Energy and exergy analysis of an innovative solar system for hydrothermal carbonization process using photovoltaic solar panels

Using renewable energy is a solution to combat environmental problems; in this context, hydrothermal carbonization is an excellent method for converting biomass into solid fuels. However, this process is energy-intensive. Systems utilizing parabolic trough solar collectors proposed in the literature present some limitations and challenges. Therefore, to overcome this issue, a novel conception combining photovoltaic solar panels and a batch reactor with a heating collar has been proposed. It was experimentally investigated and subjected to energy and exergy analyses. The experimental results showed that subcritical conditions (220 °C temperature and 40 bar pressure) were achieved. The chemical exergy of the biomass increased from 19.89 MJ/kg to 29.2 MJ/kg for the hydrochar. Due to dehydration and decarboxylation, the O/C and H/C atomic ratios decreased over time, and the hydrochar properties approximated lignite.
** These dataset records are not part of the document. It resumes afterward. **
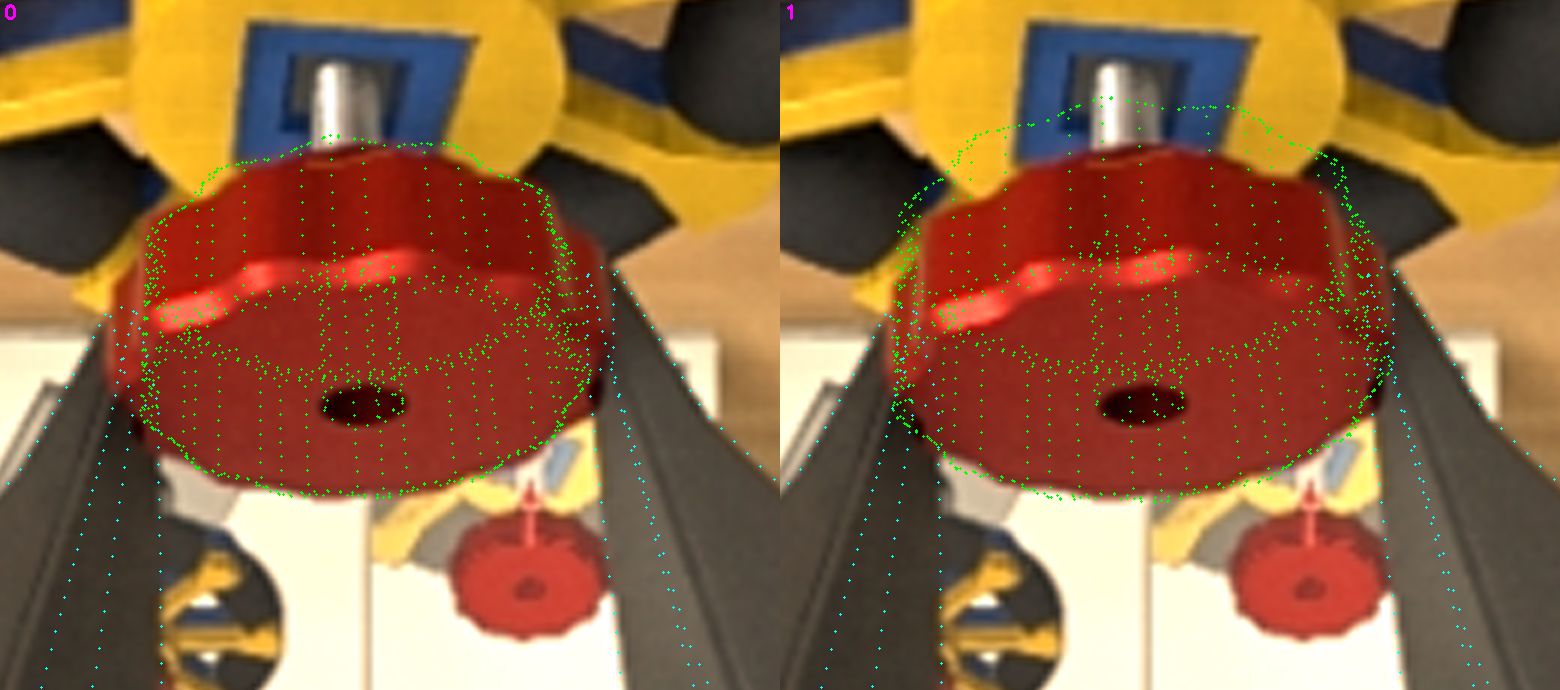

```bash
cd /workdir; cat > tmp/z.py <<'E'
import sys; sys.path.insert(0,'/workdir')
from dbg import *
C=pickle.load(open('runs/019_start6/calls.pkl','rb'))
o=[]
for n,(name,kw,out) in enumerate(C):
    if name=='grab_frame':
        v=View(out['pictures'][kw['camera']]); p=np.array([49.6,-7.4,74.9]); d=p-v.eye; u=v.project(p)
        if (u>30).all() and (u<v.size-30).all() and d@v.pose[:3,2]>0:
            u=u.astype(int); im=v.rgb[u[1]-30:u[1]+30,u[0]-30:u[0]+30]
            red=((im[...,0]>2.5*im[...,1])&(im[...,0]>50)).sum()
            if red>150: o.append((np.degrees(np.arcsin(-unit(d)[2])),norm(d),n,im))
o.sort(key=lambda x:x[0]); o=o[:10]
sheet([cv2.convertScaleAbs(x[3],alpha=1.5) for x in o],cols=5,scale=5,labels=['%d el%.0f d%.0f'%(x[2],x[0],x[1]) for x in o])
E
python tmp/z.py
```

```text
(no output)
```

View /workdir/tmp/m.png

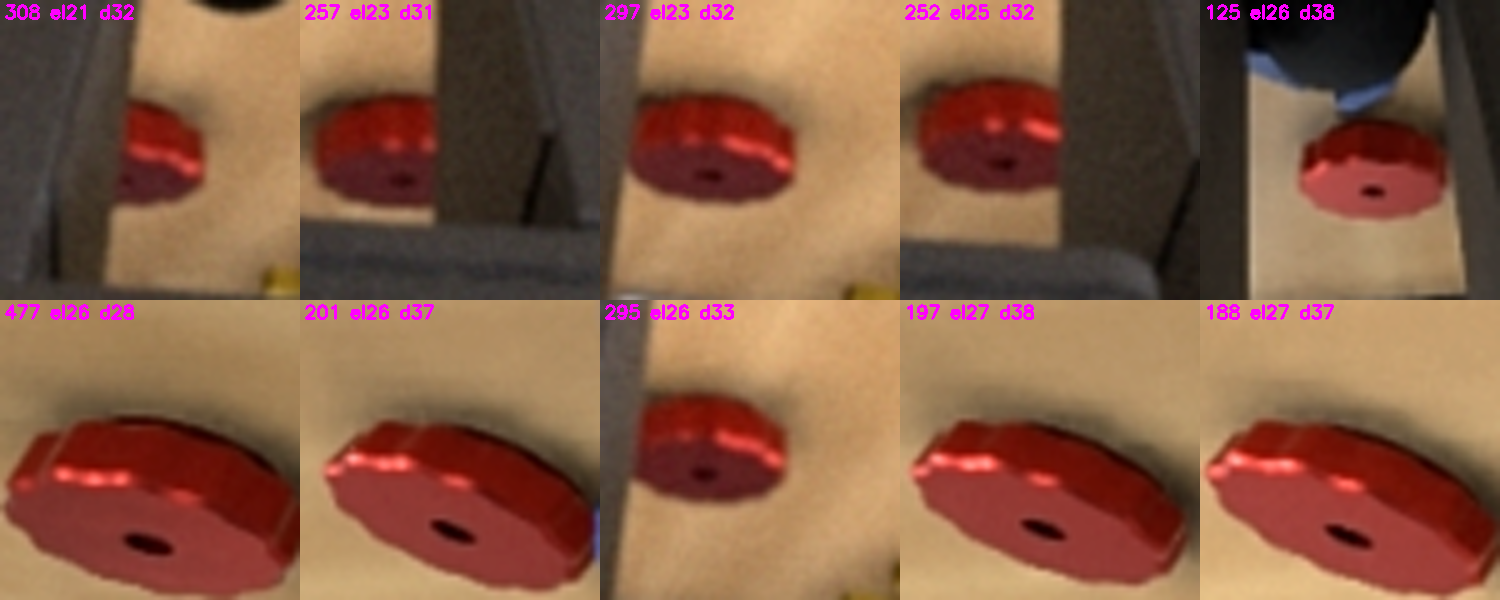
The solar panel system achieved average energy and exergy efficiencies of 14 % and 15 %, respectively, with high thermal exergy destruction of 825.94 kWh under higher wind speeds and cell temperatures, resulting in a total entropy of 1.4 kW/K. The system's Improvement Potential ranged from 15 kW to 23 kW. The results demonstrate the feasibility of this innovative system to achieve the necessary conditions for HTC in an environmentally friendly manner.